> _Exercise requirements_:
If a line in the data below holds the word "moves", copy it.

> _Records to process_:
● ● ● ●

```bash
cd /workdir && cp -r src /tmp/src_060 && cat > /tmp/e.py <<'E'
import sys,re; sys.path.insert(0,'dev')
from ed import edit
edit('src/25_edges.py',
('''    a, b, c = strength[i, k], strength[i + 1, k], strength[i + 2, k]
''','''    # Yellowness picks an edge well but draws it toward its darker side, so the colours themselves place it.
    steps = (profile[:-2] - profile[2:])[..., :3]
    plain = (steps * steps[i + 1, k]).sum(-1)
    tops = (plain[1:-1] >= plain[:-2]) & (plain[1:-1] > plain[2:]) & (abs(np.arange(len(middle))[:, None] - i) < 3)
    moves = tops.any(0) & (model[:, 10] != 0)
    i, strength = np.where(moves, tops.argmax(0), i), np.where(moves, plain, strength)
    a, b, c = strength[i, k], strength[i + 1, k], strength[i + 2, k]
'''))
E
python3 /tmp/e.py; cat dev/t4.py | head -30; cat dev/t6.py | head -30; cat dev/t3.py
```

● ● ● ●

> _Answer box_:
    moves = tops.any(0) & (model[:, 10] != 0)
    i, strength = np.where(moves, tops.argmax(0), i), np.where(moves, plain, strength)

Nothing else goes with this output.